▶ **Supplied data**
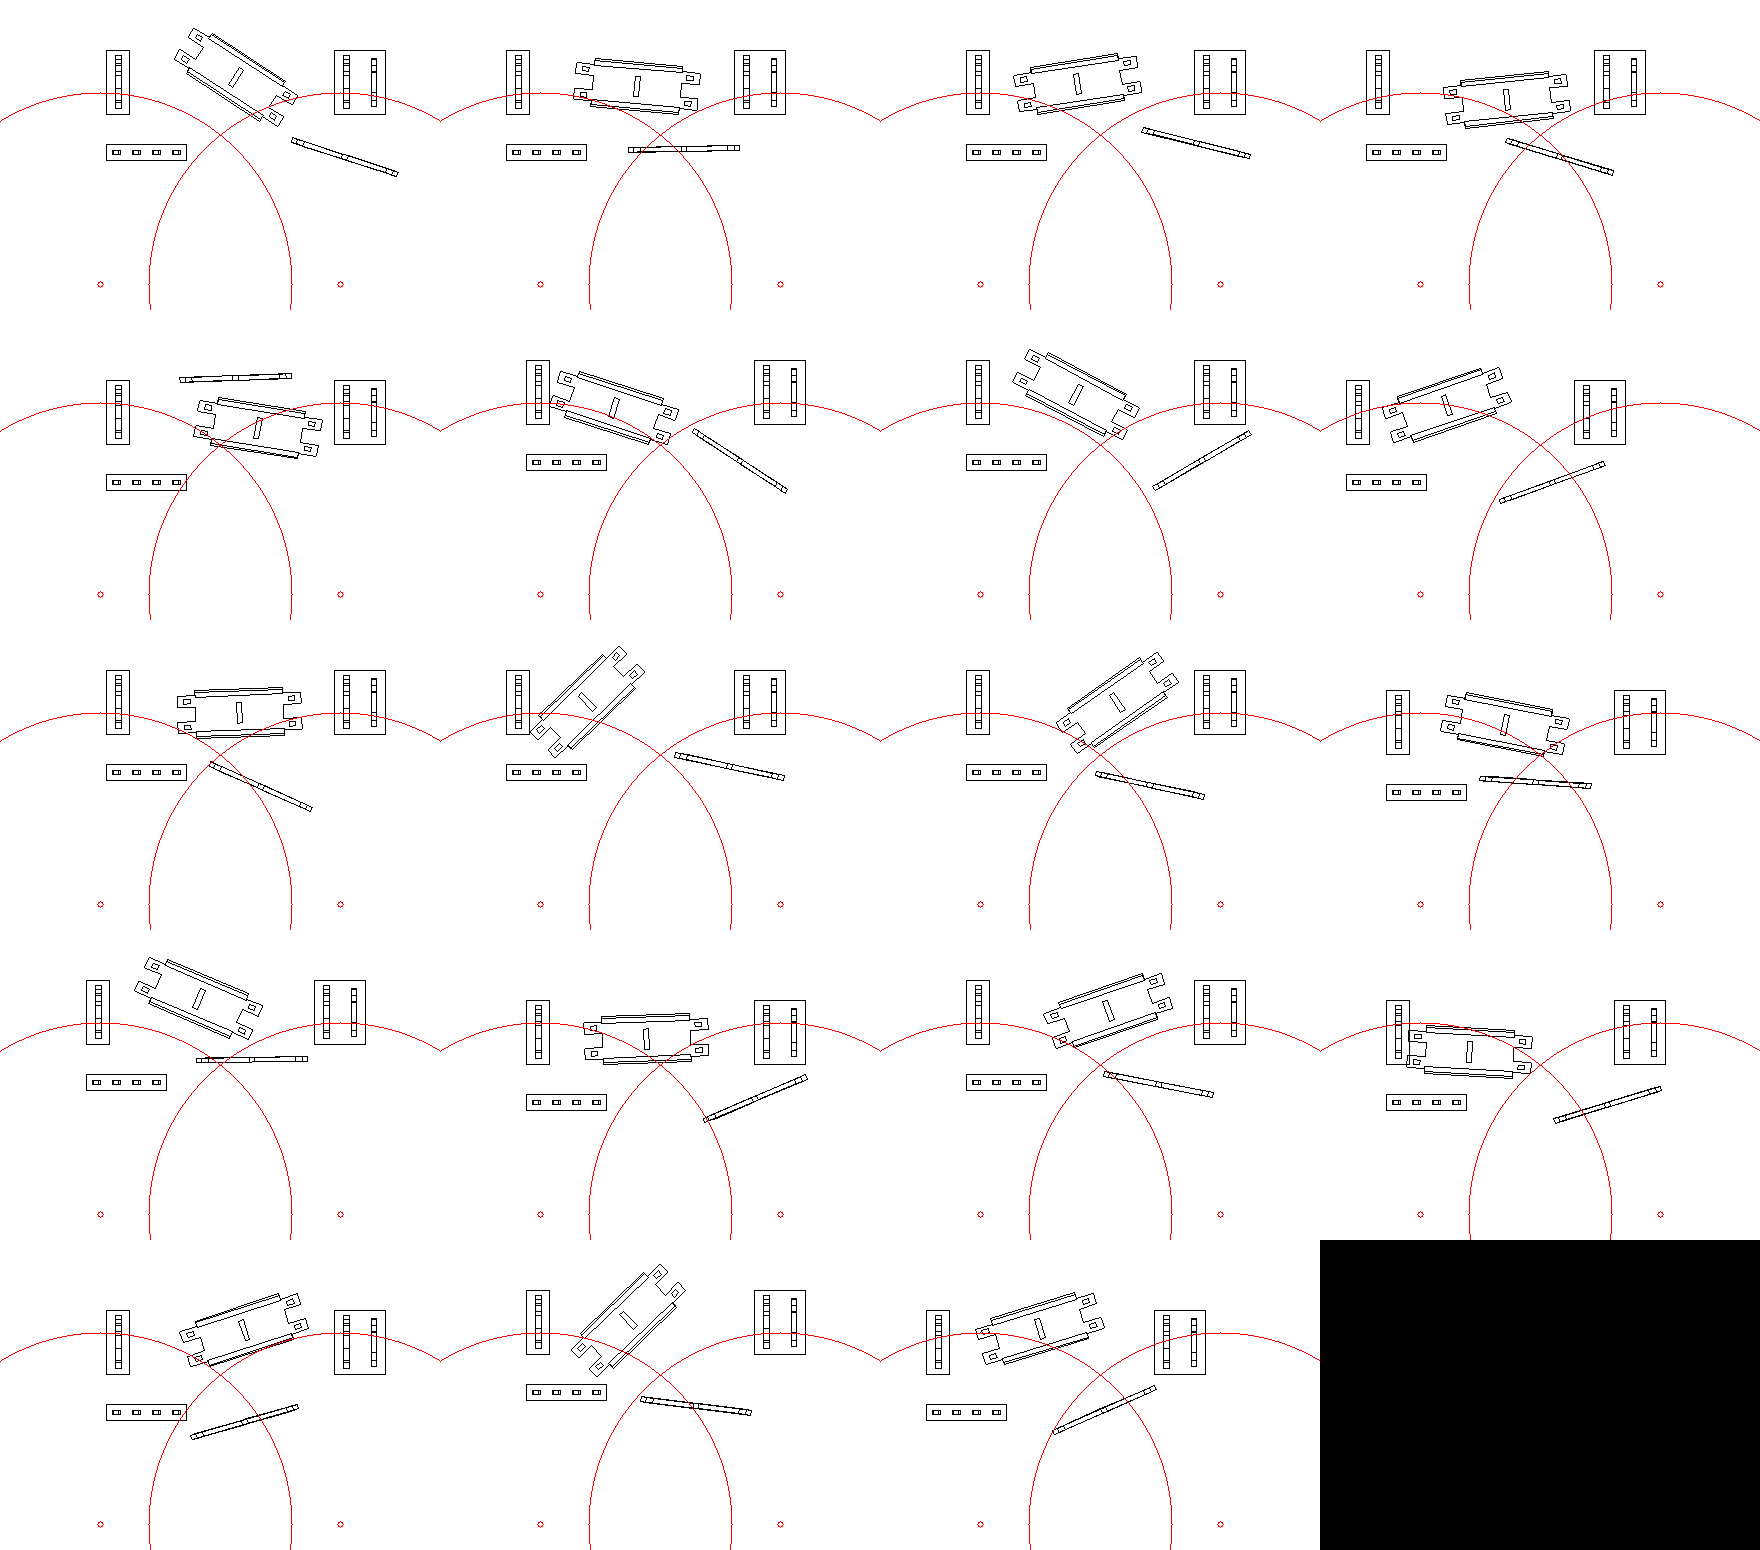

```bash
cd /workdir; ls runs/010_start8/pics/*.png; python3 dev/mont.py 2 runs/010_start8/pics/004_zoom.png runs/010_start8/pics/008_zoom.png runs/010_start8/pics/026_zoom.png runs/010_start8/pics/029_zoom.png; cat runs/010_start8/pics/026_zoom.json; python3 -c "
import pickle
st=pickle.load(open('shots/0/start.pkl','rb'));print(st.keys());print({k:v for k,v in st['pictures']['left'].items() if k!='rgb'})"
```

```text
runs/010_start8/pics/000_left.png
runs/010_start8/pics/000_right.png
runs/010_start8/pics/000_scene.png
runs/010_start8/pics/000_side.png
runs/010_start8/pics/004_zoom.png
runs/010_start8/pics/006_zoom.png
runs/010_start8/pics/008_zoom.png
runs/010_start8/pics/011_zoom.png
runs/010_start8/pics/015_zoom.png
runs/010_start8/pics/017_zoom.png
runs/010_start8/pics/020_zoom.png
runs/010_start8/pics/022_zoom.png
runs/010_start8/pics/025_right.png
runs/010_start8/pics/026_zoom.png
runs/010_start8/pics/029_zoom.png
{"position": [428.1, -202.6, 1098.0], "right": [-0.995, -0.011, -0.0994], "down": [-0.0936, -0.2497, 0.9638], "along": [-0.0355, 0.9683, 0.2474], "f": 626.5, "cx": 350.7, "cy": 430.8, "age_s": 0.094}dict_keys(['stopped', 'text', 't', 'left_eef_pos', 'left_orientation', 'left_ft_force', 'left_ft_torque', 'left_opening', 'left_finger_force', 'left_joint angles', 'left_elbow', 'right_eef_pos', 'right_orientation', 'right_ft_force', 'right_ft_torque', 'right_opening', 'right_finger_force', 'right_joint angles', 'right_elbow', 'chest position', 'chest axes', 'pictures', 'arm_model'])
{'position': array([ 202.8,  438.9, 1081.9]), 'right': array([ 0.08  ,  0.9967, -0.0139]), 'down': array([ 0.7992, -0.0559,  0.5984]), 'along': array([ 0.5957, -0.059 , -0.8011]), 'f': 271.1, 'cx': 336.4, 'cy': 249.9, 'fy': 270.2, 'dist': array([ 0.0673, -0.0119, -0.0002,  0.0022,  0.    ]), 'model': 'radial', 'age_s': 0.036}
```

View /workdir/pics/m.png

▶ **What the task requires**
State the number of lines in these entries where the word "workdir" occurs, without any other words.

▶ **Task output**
2